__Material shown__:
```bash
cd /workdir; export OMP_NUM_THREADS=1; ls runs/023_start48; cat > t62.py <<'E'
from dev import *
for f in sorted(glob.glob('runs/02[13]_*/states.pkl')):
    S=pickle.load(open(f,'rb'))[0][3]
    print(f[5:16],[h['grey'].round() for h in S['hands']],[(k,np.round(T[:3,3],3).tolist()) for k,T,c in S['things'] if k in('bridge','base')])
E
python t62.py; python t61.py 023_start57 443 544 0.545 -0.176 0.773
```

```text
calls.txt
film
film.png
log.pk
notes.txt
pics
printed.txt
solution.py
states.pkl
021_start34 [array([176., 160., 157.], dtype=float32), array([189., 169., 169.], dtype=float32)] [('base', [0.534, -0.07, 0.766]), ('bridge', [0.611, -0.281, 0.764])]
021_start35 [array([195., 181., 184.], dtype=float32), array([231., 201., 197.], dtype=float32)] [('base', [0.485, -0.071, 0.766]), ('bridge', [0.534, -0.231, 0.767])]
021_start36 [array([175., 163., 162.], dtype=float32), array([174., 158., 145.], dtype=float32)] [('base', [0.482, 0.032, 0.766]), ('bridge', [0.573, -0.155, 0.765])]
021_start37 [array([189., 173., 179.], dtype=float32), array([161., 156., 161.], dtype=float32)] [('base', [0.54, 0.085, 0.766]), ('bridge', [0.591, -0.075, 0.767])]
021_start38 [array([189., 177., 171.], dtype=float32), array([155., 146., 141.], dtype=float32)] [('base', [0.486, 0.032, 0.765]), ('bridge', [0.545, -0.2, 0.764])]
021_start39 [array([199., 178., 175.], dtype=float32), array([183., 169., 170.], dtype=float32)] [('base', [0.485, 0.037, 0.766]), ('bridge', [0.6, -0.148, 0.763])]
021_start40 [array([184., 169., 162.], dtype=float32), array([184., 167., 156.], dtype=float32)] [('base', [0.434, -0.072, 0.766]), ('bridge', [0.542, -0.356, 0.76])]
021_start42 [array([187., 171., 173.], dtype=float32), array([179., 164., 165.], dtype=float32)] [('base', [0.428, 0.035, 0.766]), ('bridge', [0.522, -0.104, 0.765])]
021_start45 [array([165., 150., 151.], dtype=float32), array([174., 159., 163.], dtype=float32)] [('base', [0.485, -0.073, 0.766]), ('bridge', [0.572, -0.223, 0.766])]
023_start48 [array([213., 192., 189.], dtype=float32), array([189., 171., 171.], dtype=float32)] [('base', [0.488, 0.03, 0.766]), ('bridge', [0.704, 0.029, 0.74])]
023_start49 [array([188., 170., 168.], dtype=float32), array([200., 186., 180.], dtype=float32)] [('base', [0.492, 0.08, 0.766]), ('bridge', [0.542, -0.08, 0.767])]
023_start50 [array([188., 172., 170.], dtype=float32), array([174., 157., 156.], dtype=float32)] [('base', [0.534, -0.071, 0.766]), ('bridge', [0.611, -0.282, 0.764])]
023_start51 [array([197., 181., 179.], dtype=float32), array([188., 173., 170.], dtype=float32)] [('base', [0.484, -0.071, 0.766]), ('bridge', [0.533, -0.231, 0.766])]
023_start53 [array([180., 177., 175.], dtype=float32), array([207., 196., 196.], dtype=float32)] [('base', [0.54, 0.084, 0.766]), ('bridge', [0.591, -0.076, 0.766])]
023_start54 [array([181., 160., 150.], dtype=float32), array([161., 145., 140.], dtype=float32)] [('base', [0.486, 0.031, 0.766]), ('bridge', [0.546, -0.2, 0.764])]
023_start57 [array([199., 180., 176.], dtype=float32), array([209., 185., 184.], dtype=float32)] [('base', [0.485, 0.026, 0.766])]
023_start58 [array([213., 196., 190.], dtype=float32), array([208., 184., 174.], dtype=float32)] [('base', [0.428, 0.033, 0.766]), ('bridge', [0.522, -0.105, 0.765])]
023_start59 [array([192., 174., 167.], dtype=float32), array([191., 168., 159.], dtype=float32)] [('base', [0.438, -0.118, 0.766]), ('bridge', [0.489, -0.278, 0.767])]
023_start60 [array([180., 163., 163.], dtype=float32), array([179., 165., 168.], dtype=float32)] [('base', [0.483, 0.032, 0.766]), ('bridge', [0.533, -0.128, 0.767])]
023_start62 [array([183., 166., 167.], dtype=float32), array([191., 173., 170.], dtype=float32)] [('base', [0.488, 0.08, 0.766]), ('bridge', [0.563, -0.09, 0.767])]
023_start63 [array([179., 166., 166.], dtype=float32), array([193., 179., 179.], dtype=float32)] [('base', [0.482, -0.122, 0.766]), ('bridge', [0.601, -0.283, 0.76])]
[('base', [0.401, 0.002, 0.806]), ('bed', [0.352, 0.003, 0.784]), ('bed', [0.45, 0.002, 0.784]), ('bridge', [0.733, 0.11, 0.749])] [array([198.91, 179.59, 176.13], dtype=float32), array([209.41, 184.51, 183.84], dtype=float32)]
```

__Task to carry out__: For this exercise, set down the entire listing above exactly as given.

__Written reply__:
```bash
cd /workdir; export OMP_NUM_THREADS=1; ls runs/023_start48; cat > t62.py <<'E'
from dev import *
for f in sorted(glob.glob('runs/02[13]_*/states.pkl')):
    S=pickle.load(open(f,'rb'))[0][3]
    print(f[5:16],[h['grey'].round() for h in S['hands']],[(k,np.round(T[:3,3],3).tolist()) for k,T,c in S['things'] if k in('bridge','base')])
E
python t62.py; python t61.py 023_start57 443 544 0.545 -0.176 0.773
```

```text
calls.txt
film
film.png
log.pk
notes.txt
pics
printed.txt
solution.py
states.pkl
021_start34 [array([176., 160., 157.], dtype=float32), array([189., 169., 169.], dtype=float32)] [('base', [0.534, -0.07, 0.766]), ('bridge', [0.611, -0.281, 0.764])]
021_start35 [array([195., 181., 184.], dtype=float32), array([231., 201., 197.], dtype=float32)] [('base', [0.485, -0.071, 0.766]), ('bridge', [0.534, -0.231, 0.767])]
021_start36 [array([175., 163., 162.], dtype=float32), array([174., 158., 145.], dtype=float32)] [('base', [0.482, 0.032, 0.766]), ('bridge', [0.573, -0.155, 0.765])]
021_start37 [array([189., 173., 179.], dtype=float32), array([161., 156., 161.], dtype=float32)] [('base', [0.54, 0.085, 0.766]), ('bridge', [0.591, -0.075, 0.767])]
021_start38 [array([189., 177., 171.], dtype=float32), array([155., 146., 141.], dtype=float32)] [('base', [0.486, 0.032, 0.765]), ('bridge', [0.545, -0.2, 0.764])]
021_start39 [array([199., 178., 175.], dtype=float32), array([183., 169., 170.], dtype=float32)] [('base', [0.485, 0.037, 0.766]), ('bridge', [0.6, -0.148, 0.763])]
021_start40 [array([184., 169., 162.], dtype=float32), array([184., 167., 156.], dtype=float32)] [('base', [0.434, -0.072, 0.766]), ('bridge', [0.542, -0.356, 0.76])]
021_start42 [array([187., 171., 173.], dtype=float32), array([179., 164., 165.], dtype=float32)] [('base', [0.428, 0.035, 0.766]), ('bridge', [0.522, -0.104, 0.765])]
021_start45 [array([165., 150., 151.], dtype=float32), array([174., 159., 163.], dtype=float32)] [('base', [0.485, -0.073, 0.766]), ('bridge', [0.572, -0.223, 0.766])]
023_start48 [array([213., 192., 189.], dtype=float32), array([189., 171., 171.], dtype=float32)] [('base', [0.488, 0.03, 0.766]), ('bridge', [0.704, 0.029, 0.74])]
023_start49 [array([188., 170., 168.], dtype=float32), array([200., 186., 180.], dtype=float32)] [('base', [0.492, 0.08, 0.766]), ('bridge', [0.542, -0.08, 0.767])]
023_start50 [array([188., 172., 170.], dtype=float32), array([174., 157., 156.], dtype=float32)] [('base', [0.534, -0.071, 0.766]), ('bridge', [0.611, -0.282, 0.764])]
023_start51 [array([197., 181., 179.], dtype=float32), array([188., 173., 170.], dtype=float32)] [('base', [0.484, -0.071, 0.766]), ('bridge', [0.533, -0.231, 0.766])]
023_start53 [array([180., 177., 175.], dtype=float32), array([207., 196., 196.], dtype=float32)] [('base', [0.54, 0.084, 0.766]), ('bridge', [0.591, -0.076, 0.766])]
023_start54 [array([181., 160., 150.], dtype=float32), array([161., 145., 140.], dtype=float32)] [('base', [0.486, 0.031, 0.766]), ('bridge', [0.546, -0.2, 0.764])]
023_start57 [array([199., 180., 176.], dtype=float32), array([209., 185., 184.], dtype=float32)] [('base', [0.485, 0.026, 0.766])]
023_start58 [array([213., 196., 190.], dtype=float32), array([208., 184., 174.], dtype=float32)] [('base', [0.428, 0.033, 0.766]), ('bridge', [0.522, -0.105, 0.765])]
023_start59 [array([192., 174., 167.], dtype=float32), array([191., 168., 159.], dtype=float32)] [('base', [0.438, -0.118, 0.766]), ('bridge', [0.489, -0.278, 0.767])]
023_start60 [array([180., 163., 163.], dtype=float32), array([179., 165., 168.], dtype=float32)] [('base', [0.483, 0.032, 0.766]), ('bridge', [0.533, -0.128, 0.767])]
023_start62 [array([183., 166., 167.], dtype=float32), array([191., 173., 170.], dtype=float32)] [('base', [0.488, 0.08, 0.766]), ('bridge', [0.563, -0.09, 0.767])]
023_start63 [array([179., 166., 166.], dtype=float32), array([193., 179., 179.], dtype=float32)] [('base', [0.482, -0.122, 0.766]), ('bridge', [0.601, -0.283, 0.76])]
[('base', [0.401, 0.002, 0.806]), ('bed', [0.352, 0.003, 0.784]), ('bed', [0.45, 0.002, 0.784]), ('bridge', [0.733, 0.11, 0.749])] [array([198.91, 179.59, 176.13], dtype=float32), array([209.41, 184.51, 183.84], dtype=float32)]
```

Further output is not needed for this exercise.